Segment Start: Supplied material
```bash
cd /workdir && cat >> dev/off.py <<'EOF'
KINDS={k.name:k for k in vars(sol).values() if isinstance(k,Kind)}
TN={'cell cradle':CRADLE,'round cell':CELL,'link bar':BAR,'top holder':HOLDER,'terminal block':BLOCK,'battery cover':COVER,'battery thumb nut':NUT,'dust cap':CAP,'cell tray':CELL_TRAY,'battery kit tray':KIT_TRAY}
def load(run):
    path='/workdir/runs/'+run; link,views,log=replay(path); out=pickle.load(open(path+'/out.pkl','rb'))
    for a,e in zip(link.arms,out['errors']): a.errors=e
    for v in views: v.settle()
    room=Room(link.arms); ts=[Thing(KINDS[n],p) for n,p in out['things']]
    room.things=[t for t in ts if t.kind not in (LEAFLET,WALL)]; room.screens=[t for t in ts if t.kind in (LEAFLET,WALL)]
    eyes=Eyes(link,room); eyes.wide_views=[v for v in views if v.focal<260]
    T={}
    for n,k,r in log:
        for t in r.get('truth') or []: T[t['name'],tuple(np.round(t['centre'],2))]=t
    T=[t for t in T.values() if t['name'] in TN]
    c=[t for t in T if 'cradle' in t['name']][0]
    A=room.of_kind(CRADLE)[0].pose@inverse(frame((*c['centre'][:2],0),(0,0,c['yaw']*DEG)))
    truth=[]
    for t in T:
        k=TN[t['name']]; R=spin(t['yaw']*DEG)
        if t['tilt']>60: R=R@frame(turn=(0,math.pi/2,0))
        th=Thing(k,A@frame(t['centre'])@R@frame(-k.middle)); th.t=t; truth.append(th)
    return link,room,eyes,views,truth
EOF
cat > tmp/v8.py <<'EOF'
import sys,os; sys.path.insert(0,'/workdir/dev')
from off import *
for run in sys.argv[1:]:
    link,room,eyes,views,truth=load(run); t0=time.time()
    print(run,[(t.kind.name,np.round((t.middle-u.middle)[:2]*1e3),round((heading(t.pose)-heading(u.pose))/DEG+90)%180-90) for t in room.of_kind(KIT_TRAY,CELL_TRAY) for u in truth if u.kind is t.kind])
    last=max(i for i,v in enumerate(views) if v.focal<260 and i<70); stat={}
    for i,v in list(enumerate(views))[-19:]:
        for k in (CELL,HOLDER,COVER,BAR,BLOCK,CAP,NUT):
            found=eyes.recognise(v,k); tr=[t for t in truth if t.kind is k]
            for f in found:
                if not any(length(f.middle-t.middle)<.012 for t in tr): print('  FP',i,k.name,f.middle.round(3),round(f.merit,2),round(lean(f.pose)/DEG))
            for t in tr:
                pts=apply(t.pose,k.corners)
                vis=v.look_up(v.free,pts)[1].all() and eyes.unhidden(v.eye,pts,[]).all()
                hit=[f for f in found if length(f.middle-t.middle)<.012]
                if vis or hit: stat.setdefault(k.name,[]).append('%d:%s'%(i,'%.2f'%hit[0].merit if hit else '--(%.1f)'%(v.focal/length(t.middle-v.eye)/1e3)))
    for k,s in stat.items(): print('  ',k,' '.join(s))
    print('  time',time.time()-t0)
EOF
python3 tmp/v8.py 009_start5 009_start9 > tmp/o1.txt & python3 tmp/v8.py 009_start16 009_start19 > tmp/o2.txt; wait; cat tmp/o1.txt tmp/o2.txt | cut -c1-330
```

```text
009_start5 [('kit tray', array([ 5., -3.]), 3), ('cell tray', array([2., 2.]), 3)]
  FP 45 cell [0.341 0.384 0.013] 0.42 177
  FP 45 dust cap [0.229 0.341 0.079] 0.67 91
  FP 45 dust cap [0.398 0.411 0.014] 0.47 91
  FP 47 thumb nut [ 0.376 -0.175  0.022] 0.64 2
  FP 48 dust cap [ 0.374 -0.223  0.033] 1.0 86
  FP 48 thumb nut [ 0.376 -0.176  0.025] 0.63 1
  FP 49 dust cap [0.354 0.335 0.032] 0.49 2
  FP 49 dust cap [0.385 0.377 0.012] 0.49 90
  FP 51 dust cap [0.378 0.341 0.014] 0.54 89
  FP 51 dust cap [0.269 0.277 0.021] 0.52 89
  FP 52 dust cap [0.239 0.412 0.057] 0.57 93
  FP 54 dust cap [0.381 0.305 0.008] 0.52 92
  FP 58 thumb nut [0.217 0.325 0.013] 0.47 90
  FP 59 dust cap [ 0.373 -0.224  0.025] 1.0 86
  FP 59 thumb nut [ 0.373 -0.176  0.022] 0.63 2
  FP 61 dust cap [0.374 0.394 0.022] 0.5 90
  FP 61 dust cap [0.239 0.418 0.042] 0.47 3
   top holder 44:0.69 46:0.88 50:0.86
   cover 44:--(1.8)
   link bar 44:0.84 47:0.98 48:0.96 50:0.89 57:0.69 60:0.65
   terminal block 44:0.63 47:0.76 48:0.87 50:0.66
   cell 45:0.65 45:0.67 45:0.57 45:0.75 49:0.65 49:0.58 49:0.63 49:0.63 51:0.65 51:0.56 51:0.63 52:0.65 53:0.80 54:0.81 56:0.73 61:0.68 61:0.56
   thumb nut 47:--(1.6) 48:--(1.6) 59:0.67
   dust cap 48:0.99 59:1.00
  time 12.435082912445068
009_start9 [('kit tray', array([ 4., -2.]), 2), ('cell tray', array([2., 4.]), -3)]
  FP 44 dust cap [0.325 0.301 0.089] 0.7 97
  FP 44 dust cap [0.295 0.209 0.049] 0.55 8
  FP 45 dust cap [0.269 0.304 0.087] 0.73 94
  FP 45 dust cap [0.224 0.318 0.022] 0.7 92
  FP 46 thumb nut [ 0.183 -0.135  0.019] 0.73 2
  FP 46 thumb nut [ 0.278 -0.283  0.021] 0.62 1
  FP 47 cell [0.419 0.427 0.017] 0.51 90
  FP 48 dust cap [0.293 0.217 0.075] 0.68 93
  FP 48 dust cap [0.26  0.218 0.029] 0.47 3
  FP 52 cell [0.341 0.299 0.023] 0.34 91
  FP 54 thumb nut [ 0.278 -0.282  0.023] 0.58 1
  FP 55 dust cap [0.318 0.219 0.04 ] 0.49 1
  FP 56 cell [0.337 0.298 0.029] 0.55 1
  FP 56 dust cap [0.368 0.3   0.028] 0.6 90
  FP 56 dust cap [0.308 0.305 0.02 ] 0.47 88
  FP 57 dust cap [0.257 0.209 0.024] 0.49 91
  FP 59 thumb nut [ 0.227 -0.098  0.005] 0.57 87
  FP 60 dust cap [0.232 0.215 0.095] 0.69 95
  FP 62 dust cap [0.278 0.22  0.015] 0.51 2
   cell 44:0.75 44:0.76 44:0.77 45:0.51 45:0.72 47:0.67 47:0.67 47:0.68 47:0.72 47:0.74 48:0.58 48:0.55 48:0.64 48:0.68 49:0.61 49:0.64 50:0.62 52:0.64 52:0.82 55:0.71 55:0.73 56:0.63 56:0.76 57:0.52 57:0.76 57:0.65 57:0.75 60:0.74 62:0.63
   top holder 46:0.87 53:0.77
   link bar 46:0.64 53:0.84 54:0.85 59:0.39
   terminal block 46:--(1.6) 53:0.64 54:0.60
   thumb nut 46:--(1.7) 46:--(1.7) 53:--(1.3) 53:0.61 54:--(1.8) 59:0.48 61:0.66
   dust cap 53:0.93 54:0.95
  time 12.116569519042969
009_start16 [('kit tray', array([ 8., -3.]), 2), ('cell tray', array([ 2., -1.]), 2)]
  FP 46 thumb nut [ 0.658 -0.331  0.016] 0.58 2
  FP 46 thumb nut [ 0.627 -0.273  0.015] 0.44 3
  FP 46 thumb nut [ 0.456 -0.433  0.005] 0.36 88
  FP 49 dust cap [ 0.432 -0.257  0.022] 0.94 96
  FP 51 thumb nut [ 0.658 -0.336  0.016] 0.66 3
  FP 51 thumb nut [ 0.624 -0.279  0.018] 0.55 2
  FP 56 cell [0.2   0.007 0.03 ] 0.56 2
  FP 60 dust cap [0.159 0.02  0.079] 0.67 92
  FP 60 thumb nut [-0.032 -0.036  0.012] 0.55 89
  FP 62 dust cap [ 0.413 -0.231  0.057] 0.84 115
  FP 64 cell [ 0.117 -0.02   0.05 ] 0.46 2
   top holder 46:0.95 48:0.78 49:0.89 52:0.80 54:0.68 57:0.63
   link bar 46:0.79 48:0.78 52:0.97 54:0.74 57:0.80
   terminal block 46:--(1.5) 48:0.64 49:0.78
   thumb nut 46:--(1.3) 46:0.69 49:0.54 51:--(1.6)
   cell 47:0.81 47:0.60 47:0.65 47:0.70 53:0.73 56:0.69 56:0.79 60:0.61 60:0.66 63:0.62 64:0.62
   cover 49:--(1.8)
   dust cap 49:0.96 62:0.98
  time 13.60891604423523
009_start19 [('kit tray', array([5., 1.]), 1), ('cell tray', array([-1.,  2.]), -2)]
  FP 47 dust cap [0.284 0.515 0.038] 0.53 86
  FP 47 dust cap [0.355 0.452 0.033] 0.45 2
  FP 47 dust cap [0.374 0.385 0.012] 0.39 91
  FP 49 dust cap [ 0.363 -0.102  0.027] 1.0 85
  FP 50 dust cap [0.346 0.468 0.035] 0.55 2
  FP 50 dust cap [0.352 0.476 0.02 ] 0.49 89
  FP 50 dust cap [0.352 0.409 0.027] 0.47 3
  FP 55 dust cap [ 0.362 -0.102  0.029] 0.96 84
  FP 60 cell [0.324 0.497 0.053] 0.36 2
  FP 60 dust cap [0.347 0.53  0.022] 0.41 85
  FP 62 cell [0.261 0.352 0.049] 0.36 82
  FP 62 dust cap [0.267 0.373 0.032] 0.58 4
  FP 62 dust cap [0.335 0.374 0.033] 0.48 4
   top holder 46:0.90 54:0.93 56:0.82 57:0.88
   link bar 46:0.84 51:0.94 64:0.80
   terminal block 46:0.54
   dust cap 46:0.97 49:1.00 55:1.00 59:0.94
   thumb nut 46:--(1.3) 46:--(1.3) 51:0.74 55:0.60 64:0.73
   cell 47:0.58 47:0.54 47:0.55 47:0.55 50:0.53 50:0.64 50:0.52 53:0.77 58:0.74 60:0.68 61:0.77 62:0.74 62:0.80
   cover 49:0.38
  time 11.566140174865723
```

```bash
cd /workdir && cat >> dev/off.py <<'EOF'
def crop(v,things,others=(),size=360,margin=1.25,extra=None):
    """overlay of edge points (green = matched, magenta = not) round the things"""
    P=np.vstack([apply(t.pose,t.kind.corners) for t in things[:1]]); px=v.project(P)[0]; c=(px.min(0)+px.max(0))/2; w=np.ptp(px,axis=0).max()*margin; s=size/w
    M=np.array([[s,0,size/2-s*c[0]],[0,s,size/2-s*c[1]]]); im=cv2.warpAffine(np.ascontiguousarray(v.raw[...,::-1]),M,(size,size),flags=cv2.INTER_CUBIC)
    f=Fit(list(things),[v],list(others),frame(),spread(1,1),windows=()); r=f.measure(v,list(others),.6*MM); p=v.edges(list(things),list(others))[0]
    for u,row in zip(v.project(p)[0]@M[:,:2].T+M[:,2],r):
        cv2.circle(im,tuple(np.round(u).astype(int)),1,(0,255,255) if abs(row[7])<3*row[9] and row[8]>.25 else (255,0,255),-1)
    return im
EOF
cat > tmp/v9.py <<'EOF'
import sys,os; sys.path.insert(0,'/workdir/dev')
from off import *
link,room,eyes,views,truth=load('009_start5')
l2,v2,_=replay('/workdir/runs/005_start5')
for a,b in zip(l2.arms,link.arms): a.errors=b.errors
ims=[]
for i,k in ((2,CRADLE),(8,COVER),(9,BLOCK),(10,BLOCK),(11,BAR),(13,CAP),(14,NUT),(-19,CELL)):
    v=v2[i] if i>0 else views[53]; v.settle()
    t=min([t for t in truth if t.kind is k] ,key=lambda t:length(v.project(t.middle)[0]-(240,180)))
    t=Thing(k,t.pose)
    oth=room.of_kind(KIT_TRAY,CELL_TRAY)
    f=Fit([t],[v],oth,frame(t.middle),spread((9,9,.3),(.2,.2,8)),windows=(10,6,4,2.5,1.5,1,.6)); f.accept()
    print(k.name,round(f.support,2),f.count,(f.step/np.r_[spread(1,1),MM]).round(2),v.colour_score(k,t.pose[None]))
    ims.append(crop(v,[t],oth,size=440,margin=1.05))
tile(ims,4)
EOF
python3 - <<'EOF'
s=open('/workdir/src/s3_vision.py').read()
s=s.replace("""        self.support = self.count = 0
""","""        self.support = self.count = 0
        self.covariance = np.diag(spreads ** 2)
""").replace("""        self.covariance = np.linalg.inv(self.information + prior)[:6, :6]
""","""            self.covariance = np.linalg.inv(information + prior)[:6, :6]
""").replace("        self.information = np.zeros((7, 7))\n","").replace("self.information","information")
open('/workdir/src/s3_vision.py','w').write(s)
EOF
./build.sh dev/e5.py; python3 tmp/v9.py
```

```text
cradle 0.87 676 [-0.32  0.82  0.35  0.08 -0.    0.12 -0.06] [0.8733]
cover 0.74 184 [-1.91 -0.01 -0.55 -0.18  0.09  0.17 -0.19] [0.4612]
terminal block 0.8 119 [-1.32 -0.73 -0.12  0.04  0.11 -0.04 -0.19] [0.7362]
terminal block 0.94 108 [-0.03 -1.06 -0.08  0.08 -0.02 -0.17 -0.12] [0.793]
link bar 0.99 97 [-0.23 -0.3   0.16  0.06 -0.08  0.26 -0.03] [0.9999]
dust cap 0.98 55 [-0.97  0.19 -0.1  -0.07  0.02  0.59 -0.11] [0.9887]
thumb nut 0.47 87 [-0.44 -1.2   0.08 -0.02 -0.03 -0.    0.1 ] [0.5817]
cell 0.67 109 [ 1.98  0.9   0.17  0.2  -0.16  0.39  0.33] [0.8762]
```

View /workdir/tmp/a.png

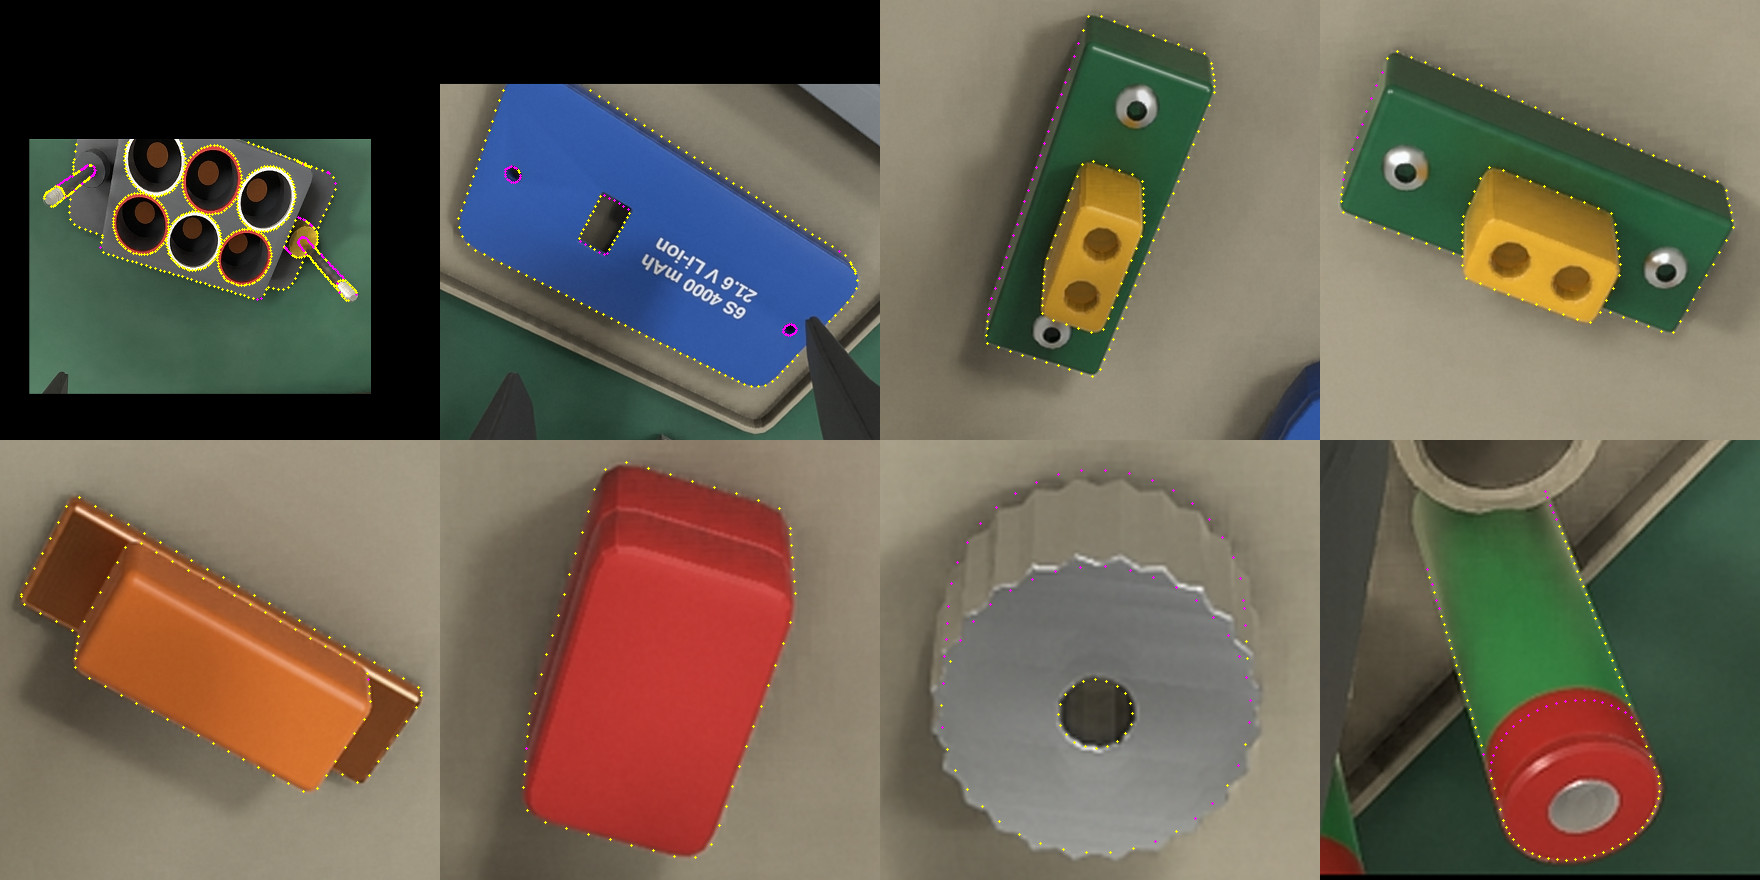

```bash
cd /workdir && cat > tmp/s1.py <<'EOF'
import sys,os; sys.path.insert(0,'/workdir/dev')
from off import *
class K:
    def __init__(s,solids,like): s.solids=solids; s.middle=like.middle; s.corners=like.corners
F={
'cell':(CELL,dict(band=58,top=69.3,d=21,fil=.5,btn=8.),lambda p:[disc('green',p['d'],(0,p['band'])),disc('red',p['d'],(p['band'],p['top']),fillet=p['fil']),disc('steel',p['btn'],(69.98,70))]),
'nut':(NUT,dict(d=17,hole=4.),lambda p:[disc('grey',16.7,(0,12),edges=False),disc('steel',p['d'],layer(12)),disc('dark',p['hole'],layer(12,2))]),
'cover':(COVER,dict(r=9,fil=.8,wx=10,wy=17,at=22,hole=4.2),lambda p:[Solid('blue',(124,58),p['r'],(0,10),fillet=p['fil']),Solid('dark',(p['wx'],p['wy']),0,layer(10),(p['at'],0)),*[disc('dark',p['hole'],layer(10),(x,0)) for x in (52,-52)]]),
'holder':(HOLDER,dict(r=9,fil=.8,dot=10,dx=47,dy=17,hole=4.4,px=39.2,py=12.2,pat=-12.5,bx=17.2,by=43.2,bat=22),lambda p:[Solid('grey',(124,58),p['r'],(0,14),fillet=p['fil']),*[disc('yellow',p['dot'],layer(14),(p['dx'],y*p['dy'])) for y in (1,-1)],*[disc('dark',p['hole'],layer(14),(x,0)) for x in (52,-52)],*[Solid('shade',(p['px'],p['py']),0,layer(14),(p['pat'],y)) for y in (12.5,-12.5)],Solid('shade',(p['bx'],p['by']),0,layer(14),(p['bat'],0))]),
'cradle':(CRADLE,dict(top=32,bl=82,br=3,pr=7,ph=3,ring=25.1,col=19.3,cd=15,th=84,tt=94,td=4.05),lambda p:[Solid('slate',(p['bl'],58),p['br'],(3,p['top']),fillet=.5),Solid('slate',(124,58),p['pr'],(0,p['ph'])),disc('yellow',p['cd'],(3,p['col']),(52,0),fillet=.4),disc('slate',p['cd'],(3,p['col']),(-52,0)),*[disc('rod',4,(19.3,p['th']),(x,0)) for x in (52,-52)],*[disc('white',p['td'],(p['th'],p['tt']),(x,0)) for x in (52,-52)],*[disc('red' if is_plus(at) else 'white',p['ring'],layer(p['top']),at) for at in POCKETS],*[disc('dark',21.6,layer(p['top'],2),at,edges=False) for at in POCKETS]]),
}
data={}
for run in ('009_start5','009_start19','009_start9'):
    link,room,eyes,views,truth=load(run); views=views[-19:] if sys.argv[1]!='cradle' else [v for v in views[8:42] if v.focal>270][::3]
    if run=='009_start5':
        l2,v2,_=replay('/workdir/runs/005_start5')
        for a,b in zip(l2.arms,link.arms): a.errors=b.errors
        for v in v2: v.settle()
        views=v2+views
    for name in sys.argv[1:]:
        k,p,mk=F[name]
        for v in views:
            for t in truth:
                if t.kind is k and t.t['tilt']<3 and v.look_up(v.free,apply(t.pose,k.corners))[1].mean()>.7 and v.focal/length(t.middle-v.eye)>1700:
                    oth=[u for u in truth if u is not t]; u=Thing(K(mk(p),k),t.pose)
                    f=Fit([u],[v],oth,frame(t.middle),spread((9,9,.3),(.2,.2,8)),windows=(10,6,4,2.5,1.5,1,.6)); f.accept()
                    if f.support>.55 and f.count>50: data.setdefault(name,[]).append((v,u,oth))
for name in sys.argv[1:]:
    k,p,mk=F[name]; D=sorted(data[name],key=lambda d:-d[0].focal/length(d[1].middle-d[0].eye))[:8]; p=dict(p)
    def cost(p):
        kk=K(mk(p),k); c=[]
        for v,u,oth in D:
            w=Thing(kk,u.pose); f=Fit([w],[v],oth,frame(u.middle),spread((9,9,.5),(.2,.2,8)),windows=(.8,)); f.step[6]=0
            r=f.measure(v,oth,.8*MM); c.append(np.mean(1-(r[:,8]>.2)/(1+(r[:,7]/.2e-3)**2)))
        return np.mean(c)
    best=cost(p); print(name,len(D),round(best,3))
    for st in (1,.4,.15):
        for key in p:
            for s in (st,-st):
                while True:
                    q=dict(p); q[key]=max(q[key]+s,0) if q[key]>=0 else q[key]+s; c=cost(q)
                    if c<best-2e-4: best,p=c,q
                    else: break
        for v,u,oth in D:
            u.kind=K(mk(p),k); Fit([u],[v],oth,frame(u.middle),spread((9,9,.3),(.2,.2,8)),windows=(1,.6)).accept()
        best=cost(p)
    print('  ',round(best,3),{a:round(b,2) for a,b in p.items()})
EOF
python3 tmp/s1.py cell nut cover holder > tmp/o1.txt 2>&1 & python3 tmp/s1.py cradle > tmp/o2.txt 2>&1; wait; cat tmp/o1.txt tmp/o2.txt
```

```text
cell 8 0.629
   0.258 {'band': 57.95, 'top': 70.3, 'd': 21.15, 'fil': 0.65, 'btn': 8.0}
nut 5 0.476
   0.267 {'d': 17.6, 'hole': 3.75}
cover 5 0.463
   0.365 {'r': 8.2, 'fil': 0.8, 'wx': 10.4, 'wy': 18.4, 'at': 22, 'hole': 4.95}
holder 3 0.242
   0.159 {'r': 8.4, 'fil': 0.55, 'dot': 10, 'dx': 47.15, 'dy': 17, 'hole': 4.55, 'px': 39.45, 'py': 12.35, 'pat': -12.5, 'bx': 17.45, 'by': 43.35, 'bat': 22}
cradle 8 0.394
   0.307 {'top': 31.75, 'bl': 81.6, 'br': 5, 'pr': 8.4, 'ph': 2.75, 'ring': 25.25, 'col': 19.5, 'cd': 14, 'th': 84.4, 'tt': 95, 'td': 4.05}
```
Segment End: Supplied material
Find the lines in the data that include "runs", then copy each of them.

    path='/workdir/runs/'+run; link,views,log=replay(path); out=pickle.load(open(path+'/out.pkl','rb'))
l2,v2,_=replay('/workdir/runs/005_start5')
        l2,v2,_=replay('/workdir/runs/005_start5')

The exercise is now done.